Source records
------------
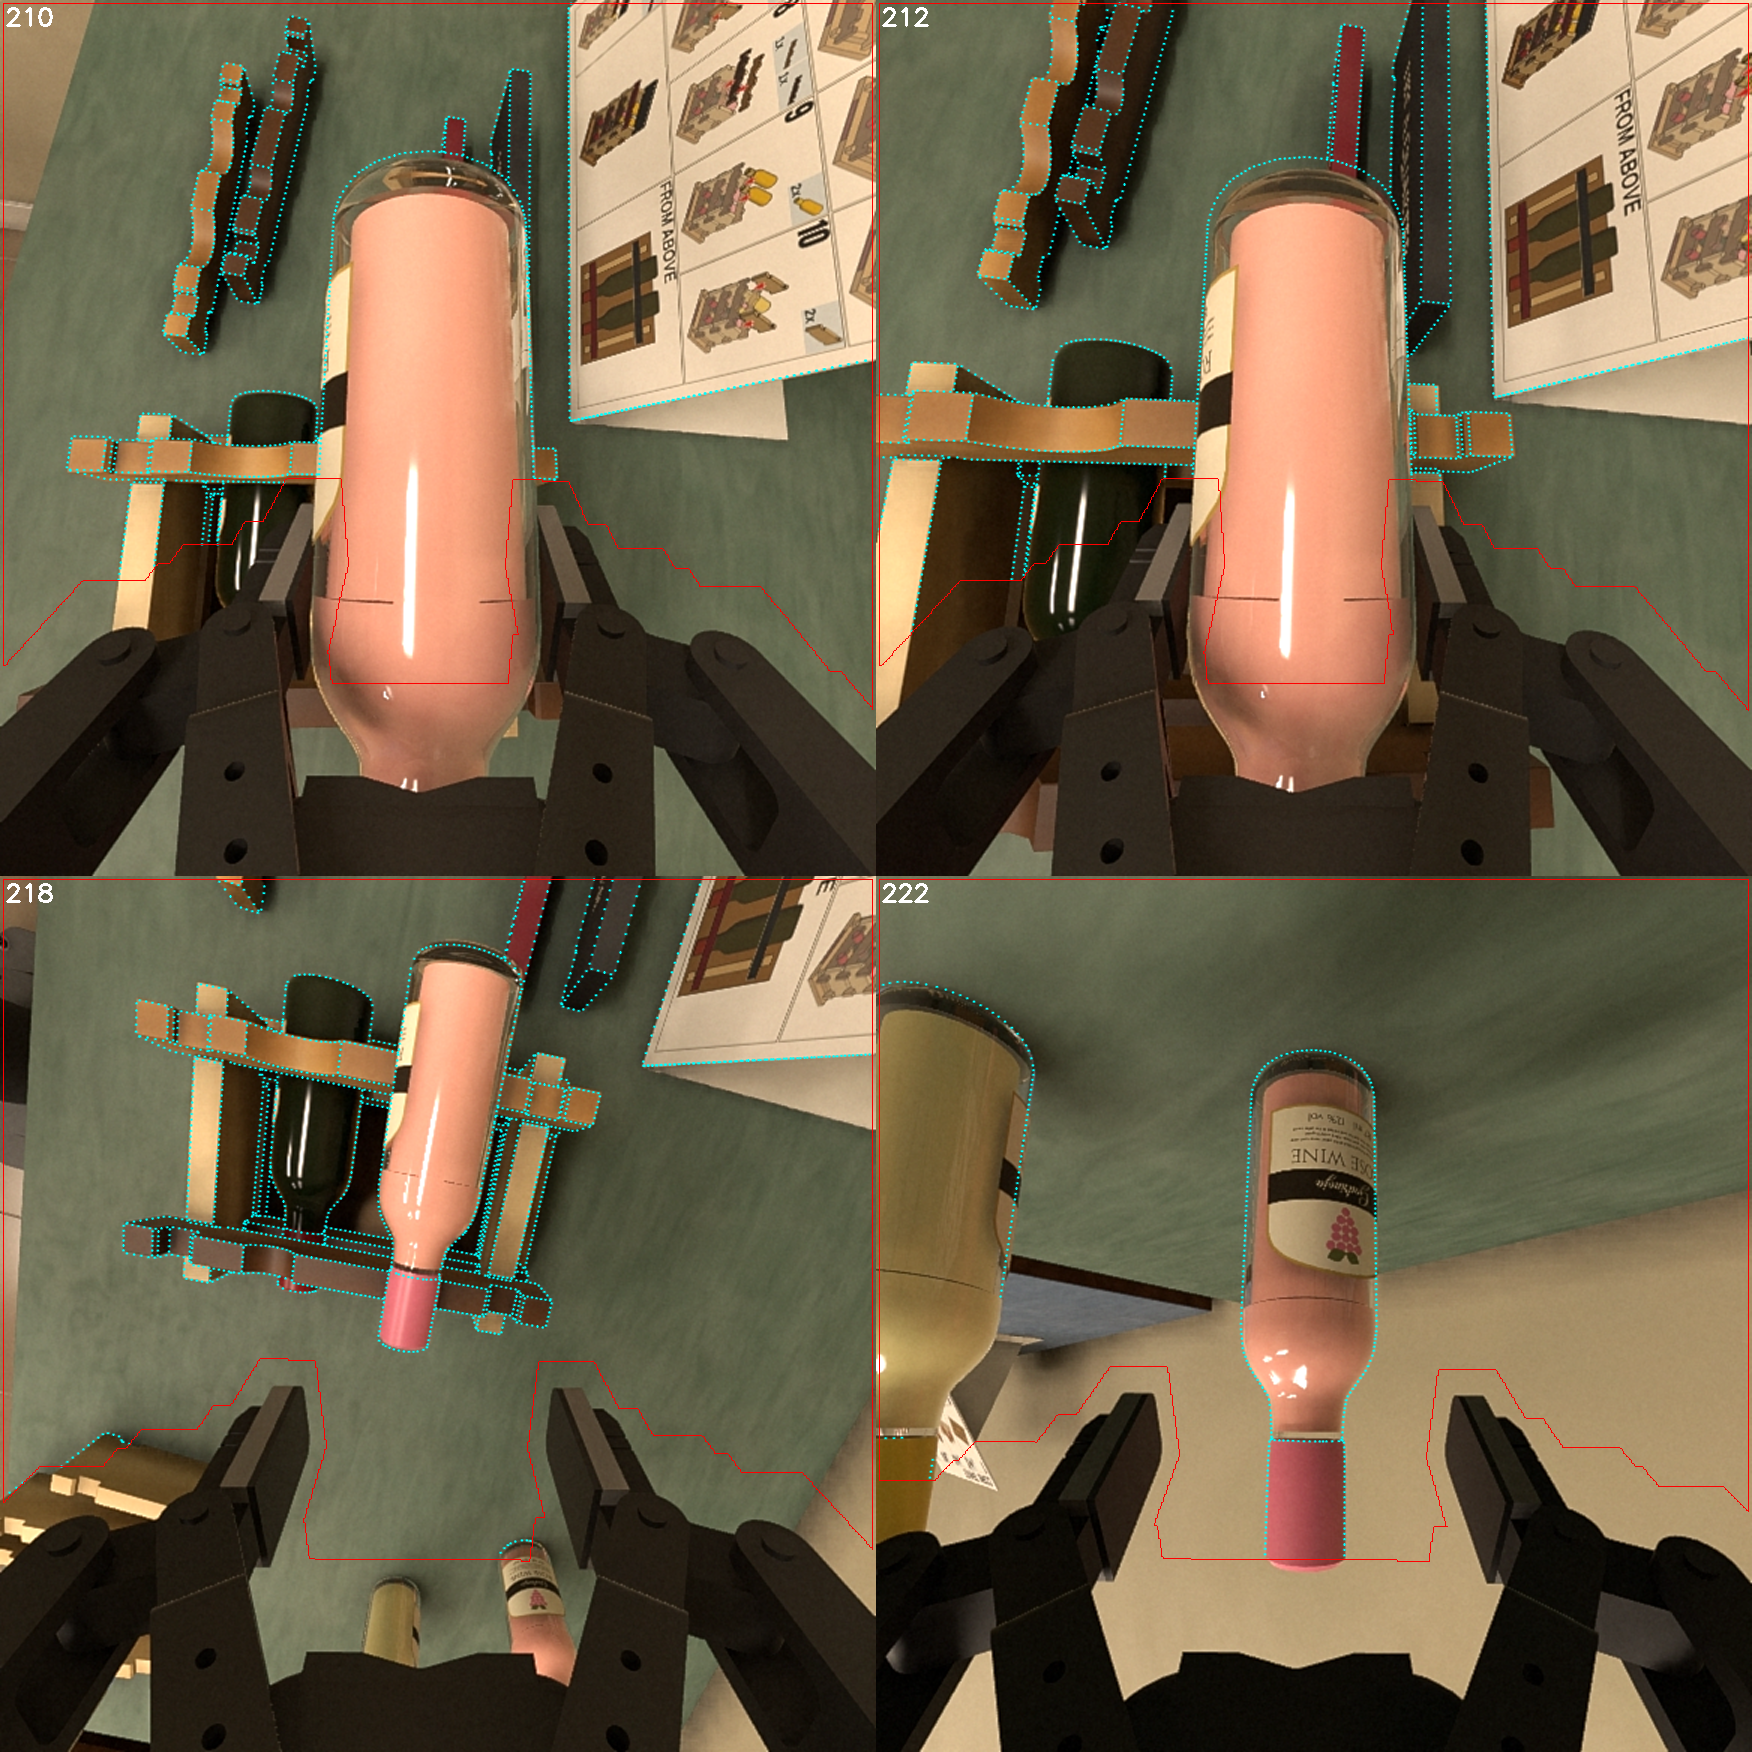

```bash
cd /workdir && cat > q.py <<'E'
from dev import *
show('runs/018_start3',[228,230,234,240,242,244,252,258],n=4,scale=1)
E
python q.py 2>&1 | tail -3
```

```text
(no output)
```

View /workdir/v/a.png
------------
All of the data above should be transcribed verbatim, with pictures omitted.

```bash
cd /workdir && cat > q.py <<'E'
from dev import *
show('runs/018_start3',[228,230,234,240,242,244,252,258],n=4,scale=1)
E
python q.py 2>&1 | tail -3
```

```text
(no output)
```

View /workdir/v/a.png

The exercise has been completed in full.